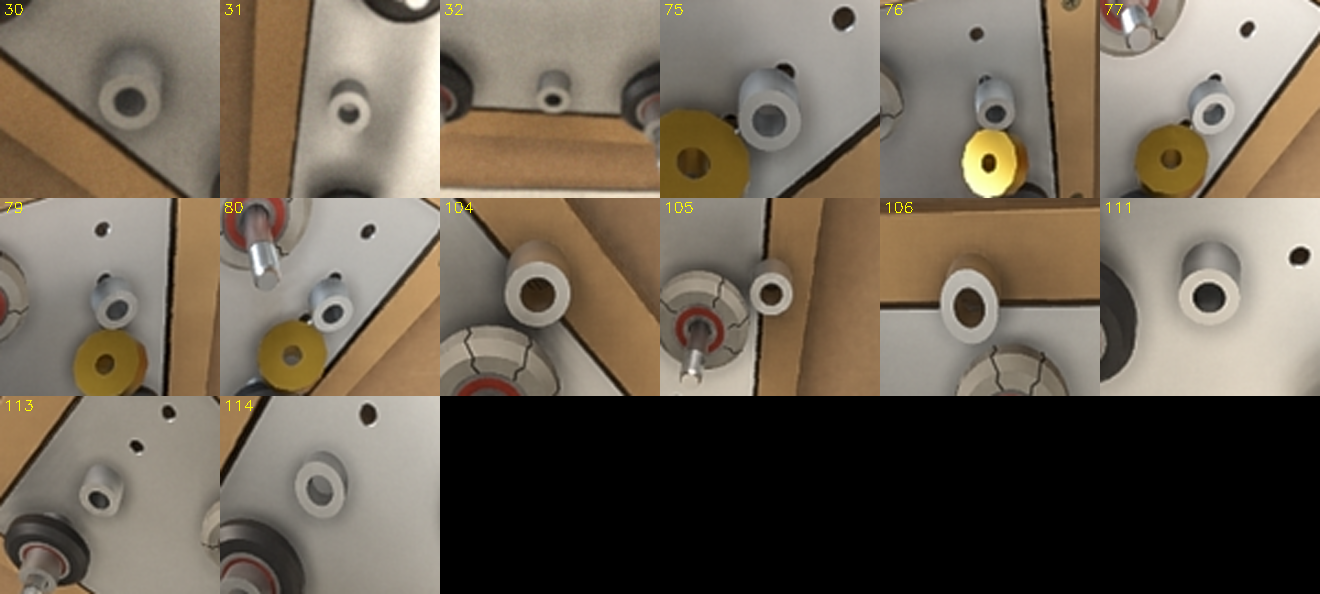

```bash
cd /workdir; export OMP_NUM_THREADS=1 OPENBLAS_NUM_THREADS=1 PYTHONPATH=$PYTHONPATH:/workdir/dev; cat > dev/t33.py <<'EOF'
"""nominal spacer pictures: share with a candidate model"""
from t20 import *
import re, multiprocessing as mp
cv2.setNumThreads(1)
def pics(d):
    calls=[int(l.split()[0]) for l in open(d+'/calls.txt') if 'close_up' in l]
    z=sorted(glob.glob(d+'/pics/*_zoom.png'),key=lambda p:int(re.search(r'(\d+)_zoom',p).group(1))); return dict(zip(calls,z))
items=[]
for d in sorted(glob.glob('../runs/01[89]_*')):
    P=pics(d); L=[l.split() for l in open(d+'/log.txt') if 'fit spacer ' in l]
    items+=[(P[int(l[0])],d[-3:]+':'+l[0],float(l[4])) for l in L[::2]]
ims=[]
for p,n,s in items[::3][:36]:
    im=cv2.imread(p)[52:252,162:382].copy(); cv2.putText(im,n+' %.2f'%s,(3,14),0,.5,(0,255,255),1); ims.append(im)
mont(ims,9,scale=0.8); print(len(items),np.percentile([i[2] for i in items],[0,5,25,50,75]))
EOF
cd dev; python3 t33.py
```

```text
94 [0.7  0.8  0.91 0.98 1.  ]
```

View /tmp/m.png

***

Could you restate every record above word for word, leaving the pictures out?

```bash
cd /workdir; export OMP_NUM_THREADS=1 OPENBLAS_NUM_THREADS=1 PYTHONPATH=$PYTHONPATH:/workdir/dev; cat > dev/t33.py <<'EOF'
"""nominal spacer pictures: share with a candidate model"""
from t20 import *
import re, multiprocessing as mp
cv2.setNumThreads(1)
def pics(d):
    calls=[int(l.split()[0]) for l in open(d+'/calls.txt') if 'close_up' in l]
    z=sorted(glob.glob(d+'/pics/*_zoom.png'),key=lambda p:int(re.search(r'(\d+)_zoom',p).group(1))); return dict(zip(calls,z))
items=[]
for d in sorted(glob.glob('../runs/01[89]_*')):
    P=pics(d); L=[l.split() for l in open(d+'/log.txt') if 'fit spacer ' in l]
    items+=[(P[int(l[0])],d[-3:]+':'+l[0],float(l[4])) for l in L[::2]]
ims=[]
for p,n,s in items[::3][:36]:
    im=cv2.imread(p)[52:252,162:382].copy(); cv2.putText(im,n+' %.2f'%s,(3,14),0,.5,(0,255,255),1); ims.append(im)
mont(ims,9,scale=0.8); print(len(items),np.percentile([i[2] for i in items],[0,5,25,50,75]))
EOF
cd dev; python3 t33.py
```

```text
94 [0.7  0.8  0.91 0.98 1.  ]
```

View /tmp/m.png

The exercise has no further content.